Se inicialmente, o tom aparenta ser o de história movida a algoritmos clássicos (uma corrida ao ouro à la “O Tesouro de Sierra Madre“, com o espírito golpista moderno e contemporâneo de “Três Reis”), e de normalidade narrativa e estética (tempos recentes e flashbacks do passado em sintonia), rapidamente Lee trava nas convenções e academicismos, baralha tudo e volta a jogar as cartas.

É aí que – entre o widescreen, o formato de notícia de TV dos anos 60 e 70, os quadros 16mm das batalhas do passado e até a imagem dos ecrãs dos smartphones dos dias que correm em modo turista (sem esquecer os noticiários da rádio vietnamita em jeito de propaganda) – Lee vai contado uma história a dois tempos que serve igualmente como conto colonial com aqueles que a América apelidou de “nigger” e “gook“. Naturalmente, não é também inocente a introdução dos franceses na narrativa (os antigos colonizadores do Vietname no tempo da Indochina), que agora de forma “legal” mas igualmente mercantil permanecem a garimpar e explorar um território que não é seu. 

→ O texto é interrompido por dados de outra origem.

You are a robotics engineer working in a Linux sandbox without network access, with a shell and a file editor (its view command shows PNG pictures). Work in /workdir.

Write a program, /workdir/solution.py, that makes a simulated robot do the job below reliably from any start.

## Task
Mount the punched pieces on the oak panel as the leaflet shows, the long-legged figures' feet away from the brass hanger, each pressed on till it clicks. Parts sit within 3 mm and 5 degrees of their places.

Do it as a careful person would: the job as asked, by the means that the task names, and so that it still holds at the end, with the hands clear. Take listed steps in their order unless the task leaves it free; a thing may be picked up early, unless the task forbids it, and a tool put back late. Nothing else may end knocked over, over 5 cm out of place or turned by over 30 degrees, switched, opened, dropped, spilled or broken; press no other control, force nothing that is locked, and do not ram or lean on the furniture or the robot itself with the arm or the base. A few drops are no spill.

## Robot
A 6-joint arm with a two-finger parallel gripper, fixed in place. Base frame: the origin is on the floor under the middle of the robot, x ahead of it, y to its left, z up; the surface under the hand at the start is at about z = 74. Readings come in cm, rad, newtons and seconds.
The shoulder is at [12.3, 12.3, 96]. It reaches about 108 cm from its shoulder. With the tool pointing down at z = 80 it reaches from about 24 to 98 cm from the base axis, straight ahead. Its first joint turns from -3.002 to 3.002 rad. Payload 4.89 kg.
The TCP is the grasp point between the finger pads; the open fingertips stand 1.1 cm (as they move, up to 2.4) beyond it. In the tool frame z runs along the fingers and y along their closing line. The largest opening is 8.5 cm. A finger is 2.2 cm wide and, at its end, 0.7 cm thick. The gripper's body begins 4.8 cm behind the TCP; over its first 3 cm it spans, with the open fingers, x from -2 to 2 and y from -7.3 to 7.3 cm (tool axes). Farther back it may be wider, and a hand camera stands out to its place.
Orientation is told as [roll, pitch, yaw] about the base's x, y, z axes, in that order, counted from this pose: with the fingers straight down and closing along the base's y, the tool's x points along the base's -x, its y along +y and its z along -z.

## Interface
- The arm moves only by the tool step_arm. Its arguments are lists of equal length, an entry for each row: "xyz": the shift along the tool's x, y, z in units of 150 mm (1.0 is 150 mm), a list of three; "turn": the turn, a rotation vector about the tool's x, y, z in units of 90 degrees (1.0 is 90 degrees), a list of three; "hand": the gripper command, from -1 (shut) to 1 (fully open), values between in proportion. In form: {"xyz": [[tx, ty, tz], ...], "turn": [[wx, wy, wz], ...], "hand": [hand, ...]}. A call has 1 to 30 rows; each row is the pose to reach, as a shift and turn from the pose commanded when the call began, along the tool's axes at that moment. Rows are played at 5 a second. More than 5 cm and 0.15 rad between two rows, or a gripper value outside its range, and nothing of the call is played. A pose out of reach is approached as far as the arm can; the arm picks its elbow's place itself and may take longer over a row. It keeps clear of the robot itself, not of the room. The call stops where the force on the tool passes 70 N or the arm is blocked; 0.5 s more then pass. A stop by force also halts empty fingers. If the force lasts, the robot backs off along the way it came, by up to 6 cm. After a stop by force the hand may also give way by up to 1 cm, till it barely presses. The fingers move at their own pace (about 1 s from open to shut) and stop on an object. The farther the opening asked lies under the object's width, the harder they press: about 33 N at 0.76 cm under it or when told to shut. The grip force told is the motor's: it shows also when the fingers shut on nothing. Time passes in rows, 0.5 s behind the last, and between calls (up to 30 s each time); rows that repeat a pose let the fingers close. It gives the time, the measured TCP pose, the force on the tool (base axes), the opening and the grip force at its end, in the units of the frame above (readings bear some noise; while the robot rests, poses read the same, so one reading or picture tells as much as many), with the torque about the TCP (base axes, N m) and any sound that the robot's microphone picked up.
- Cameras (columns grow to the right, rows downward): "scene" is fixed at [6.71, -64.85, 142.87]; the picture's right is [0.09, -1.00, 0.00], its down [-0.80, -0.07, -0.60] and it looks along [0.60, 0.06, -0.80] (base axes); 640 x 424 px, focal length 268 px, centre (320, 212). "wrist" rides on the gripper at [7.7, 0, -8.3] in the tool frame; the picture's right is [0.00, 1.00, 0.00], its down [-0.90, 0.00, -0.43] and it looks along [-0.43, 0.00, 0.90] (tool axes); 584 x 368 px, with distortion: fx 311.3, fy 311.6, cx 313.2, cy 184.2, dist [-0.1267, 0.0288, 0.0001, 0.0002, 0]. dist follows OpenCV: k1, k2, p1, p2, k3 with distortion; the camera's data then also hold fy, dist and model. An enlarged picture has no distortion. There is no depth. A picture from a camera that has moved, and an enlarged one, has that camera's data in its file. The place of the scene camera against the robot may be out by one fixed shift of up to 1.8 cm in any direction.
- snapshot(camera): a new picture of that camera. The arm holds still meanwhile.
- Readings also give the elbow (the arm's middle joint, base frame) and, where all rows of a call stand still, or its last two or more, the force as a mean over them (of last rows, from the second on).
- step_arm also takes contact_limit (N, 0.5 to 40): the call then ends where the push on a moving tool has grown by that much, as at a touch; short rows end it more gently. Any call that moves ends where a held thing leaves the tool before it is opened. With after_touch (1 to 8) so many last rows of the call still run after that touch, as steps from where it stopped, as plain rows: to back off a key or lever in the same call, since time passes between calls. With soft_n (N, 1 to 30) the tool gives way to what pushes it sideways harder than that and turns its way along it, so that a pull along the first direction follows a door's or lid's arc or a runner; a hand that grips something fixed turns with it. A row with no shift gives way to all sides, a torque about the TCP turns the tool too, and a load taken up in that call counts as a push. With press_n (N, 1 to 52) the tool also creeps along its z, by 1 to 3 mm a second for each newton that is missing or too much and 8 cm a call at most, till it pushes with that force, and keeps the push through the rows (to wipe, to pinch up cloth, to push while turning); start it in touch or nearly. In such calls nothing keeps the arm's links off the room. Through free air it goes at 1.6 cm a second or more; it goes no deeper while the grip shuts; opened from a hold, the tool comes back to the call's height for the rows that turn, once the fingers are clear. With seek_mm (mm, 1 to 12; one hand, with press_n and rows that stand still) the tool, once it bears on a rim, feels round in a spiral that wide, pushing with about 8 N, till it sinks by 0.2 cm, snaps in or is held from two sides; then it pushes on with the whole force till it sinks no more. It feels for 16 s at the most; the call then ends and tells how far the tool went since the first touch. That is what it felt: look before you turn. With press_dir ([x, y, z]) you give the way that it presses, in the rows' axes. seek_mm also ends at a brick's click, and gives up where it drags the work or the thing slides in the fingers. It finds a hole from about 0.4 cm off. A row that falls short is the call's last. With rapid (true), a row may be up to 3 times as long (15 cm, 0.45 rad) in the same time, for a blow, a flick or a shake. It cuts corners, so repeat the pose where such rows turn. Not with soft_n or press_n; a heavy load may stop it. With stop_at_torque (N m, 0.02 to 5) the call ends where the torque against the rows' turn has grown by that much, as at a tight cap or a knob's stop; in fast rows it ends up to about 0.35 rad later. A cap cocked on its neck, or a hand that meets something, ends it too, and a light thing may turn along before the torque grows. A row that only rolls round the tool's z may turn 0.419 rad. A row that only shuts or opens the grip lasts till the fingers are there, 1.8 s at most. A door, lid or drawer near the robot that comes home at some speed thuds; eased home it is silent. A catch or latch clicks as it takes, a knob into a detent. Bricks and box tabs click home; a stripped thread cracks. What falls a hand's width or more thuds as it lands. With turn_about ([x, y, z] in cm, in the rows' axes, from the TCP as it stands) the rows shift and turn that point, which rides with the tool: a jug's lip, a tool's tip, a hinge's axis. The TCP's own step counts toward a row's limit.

Por outro lado, nessa apresentação histórica entre passado e presente, Lee também baralha as presença física dos atores, juntando os soldados jovens e veteranos, a mesma carne em períodos distintos de forma discordante, obrigando o espectador a ver que passado e presente estão ligados e repetem-se, quer nos EUA como no Vietname, ontem e hoje, e que a América – como diz o poema de Langston Hughes, que surge no final – continua a não ser para todos.

É que tal como as minas plantadas nas guerras do passado que a personagem de Mélanie Thierry fala e tenta desmantelar, a história colonial plantou inúmeras “minas” que continuam a estourar e a provocar vítimas até hoje.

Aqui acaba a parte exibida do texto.